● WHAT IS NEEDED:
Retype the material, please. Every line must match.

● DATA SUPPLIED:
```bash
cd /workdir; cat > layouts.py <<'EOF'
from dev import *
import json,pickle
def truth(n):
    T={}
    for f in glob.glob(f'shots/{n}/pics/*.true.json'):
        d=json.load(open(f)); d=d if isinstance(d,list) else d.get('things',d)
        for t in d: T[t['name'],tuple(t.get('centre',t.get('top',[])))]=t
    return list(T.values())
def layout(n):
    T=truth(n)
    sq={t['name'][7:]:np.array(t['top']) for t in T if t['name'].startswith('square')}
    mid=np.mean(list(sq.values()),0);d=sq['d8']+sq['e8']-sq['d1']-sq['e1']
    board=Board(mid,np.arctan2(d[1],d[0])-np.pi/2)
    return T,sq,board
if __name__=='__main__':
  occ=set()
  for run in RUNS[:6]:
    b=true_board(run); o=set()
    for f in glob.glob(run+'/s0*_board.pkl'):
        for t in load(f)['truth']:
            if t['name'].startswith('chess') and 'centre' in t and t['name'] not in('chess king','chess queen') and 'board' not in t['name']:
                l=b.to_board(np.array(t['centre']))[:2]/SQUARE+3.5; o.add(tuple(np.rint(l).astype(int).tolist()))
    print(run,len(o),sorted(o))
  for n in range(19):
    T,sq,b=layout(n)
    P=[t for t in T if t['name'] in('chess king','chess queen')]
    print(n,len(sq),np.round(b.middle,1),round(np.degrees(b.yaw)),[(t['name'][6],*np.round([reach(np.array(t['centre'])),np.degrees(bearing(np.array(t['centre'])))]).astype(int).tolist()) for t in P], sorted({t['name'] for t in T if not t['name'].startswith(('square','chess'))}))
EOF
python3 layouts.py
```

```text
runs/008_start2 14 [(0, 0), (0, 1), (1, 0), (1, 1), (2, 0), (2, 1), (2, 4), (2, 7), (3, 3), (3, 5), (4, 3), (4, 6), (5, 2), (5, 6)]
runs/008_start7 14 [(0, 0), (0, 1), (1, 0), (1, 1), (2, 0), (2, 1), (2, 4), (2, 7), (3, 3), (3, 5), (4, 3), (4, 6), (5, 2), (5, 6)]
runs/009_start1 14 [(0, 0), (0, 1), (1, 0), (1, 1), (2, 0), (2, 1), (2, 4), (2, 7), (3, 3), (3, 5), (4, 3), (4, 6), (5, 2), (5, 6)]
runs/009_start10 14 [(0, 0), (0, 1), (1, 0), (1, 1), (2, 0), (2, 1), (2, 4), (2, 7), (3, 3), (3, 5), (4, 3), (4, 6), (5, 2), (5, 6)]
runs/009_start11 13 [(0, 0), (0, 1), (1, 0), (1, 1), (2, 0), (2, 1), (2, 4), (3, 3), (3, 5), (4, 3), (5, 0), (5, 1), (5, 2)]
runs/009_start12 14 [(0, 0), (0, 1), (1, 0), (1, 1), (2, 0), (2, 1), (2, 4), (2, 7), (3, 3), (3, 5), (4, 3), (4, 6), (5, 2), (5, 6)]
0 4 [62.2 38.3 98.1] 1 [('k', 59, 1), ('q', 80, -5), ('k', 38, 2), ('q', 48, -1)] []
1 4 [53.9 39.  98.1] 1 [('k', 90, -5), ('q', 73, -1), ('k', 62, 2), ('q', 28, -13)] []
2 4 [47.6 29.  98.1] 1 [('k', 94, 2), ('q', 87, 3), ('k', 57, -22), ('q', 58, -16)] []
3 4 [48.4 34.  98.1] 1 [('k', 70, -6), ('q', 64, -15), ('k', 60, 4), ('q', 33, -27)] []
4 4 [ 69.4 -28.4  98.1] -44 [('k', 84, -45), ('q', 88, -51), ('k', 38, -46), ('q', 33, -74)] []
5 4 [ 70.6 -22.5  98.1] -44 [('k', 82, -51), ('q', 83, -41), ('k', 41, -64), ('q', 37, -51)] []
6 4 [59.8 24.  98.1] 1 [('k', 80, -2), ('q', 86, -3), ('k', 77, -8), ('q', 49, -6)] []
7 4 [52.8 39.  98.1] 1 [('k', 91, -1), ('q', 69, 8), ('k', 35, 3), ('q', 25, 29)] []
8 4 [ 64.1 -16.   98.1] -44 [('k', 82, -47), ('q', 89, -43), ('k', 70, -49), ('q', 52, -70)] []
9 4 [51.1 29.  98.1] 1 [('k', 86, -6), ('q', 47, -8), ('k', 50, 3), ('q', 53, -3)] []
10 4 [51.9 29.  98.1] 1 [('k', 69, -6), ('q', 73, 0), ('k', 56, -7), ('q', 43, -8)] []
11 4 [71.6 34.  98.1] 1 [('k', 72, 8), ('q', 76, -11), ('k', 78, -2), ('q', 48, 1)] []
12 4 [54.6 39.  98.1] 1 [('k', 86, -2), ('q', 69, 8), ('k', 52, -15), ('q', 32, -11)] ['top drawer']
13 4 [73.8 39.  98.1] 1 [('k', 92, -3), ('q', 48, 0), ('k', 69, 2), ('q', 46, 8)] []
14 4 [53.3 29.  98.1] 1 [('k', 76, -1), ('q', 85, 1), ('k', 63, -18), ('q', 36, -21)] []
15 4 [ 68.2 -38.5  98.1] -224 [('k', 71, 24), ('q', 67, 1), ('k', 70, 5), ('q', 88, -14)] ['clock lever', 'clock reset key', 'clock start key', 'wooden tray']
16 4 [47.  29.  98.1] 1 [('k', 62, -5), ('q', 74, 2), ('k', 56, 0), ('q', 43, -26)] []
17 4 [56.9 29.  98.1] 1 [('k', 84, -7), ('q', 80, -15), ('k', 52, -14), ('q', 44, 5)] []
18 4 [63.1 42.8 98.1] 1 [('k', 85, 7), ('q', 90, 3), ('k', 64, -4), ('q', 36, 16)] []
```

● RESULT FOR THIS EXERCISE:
```bash
cd /workdir; cat > layouts.py <<'EOF'
from dev import *
import json,pickle
def truth(n):
    T={}
    for f in glob.glob(f'shots/{n}/pics/*.true.json'):
        d=json.load(open(f)); d=d if isinstance(d,list) else d.get('things',d)
        for t in d: T[t['name'],tuple(t.get('centre',t.get('top',[])))]=t
    return list(T.values())
def layout(n):
    T=truth(n)
    sq={t['name'][7:]:np.array(t['top']) for t in T if t['name'].startswith('square')}
    mid=np.mean(list(sq.values()),0);d=sq['d8']+sq['e8']-sq['d1']-sq['e1']
    board=Board(mid,np.arctan2(d[1],d[0])-np.pi/2)
    return T,sq,board
if __name__=='__main__':
  occ=set()
  for run in RUNS[:6]:
    b=true_board(run); o=set()
    for f in glob.glob(run+'/s0*_board.pkl'):
        for t in load(f)['truth']:
            if t['name'].startswith('chess') and 'centre' in t and t['name'] not in('chess king','chess queen') and 'board' not in t['name']:
                l=b.to_board(np.array(t['centre']))[:2]/SQUARE+3.5; o.add(tuple(np.rint(l).astype(int).tolist()))
    print(run,len(o),sorted(o))
  for n in range(19):
    T,sq,b=layout(n)
    P=[t for t in T if t['name'] in('chess king','chess queen')]
    print(n,len(sq),np.round(b.middle,1),round(np.degrees(b.yaw)),[(t['name'][6],*np.round([reach(np.array(t['centre'])),np.degrees(bearing(np.array(t['centre'])))]).astype(int).tolist()) for t in P], sorted({t['name'] for t in T if not t['name'].startswith(('square','chess'))}))
EOF
python3 layouts.py
```

```text
runs/008_start2 14 [(0, 0), (0, 1), (1, 0), (1, 1), (2, 0), (2, 1), (2, 4), (2, 7), (3, 3), (3, 5), (4, 3), (4, 6), (5, 2), (5, 6)]
runs/008_start7 14 [(0, 0), (0, 1), (1, 0), (1, 1), (2, 0), (2, 1), (2, 4), (2, 7), (3, 3), (3, 5), (4, 3), (4, 6), (5, 2), (5, 6)]
runs/009_start1 14 [(0, 0), (0, 1), (1, 0), (1, 1), (2, 0), (2, 1), (2, 4), (2, 7), (3, 3), (3, 5), (4, 3), (4, 6), (5, 2), (5, 6)]
runs/009_start10 14 [(0, 0), (0, 1), (1, 0), (1, 1), (2, 0), (2, 1), (2, 4), (2, 7), (3, 3), (3, 5), (4, 3), (4, 6), (5, 2), (5, 6)]
runs/009_start11 13 [(0, 0), (0, 1), (1, 0), (1, 1), (2, 0), (2, 1), (2, 4), (3, 3), (3, 5), (4, 3), (5, 0), (5, 1), (5, 2)]
runs/009_start12 14 [(0, 0), (0, 1), (1, 0), (1, 1), (2, 0), (2, 1), (2, 4), (2, 7), (3, 3), (3, 5), (4, 3), (4, 6), (5, 2), (5, 6)]
0 4 [62.2 38.3 98.1] 1 [('k', 59, 1), ('q', 80, -5), ('k', 38, 2), ('q', 48, -1)] []
1 4 [53.9 39.  98.1] 1 [('k', 90, -5), ('q', 73, -1), ('k', 62, 2), ('q', 28, -13)] []
2 4 [47.6 29.  98.1] 1 [('k', 94, 2), ('q', 87, 3), ('k', 57, -22), ('q', 58, -16)] []
3 4 [48.4 34.  98.1] 1 [('k', 70, -6), ('q', 64, -15), ('k', 60, 4), ('q', 33, -27)] []
4 4 [ 69.4 -28.4  98.1] -44 [('k', 84, -45), ('q', 88, -51), ('k', 38, -46), ('q', 33, -74)] []
5 4 [ 70.6 -22.5  98.1] -44 [('k', 82, -51), ('q', 83, -41), ('k', 41, -64), ('q', 37, -51)] []
6 4 [59.8 24.  98.1] 1 [('k', 80, -2), ('q', 86, -3), ('k', 77, -8), ('q', 49, -6)] []
7 4 [52.8 39.  98.1] 1 [('k', 91, -1), ('q', 69, 8), ('k', 35, 3), ('q', 25, 29)] []
8 4 [ 64.1 -16.   98.1] -44 [('k', 82, -47), ('q', 89, -43), ('k', 70, -49), ('q', 52, -70)] []
9 4 [51.1 29.  98.1] 1 [('k', 86, -6), ('q', 47, -8), ('k', 50, 3), ('q', 53, -3)] []
10 4 [51.9 29.  98.1] 1 [('k', 69, -6), ('q', 73, 0), ('k', 56, -7), ('q', 43, -8)] []
11 4 [71.6 34.  98.1] 1 [('k', 72, 8), ('q', 76, -11), ('k', 78, -2), ('q', 48, 1)] []
12 4 [54.6 39.  98.1] 1 [('k', 86, -2), ('q', 69, 8), ('k', 52, -15), ('q', 32, -11)] ['top drawer']
13 4 [73.8 39.  98.1] 1 [('k', 92, -3), ('q', 48, 0), ('k', 69, 2), ('q', 46, 8)] []
14 4 [53.3 29.  98.1] 1 [('k', 76, -1), ('q', 85, 1), ('k', 63, -18), ('q', 36, -21)] []
15 4 [ 68.2 -38.5  98.1] -224 [('k', 71, 24), ('q', 67, 1), ('k', 70, 5), ('q', 88, -14)] ['clock lever', 'clock reset key', 'clock start key', 'wooden tray']
16 4 [47.  29.  98.1] 1 [('k', 62, -5), ('q', 74, 2), ('k', 56, 0), ('q', 43, -26)] []
17 4 [56.9 29.  98.1] 1 [('k', 84, -7), ('q', 80, -15), ('k', 52, -14), ('q', 44, 5)] []
18 4 [63.1 42.8 98.1] 1 [('k', 85, 7), ('q', 90, 3), ('k', 64, -4), ('q', 36, 16)] []
```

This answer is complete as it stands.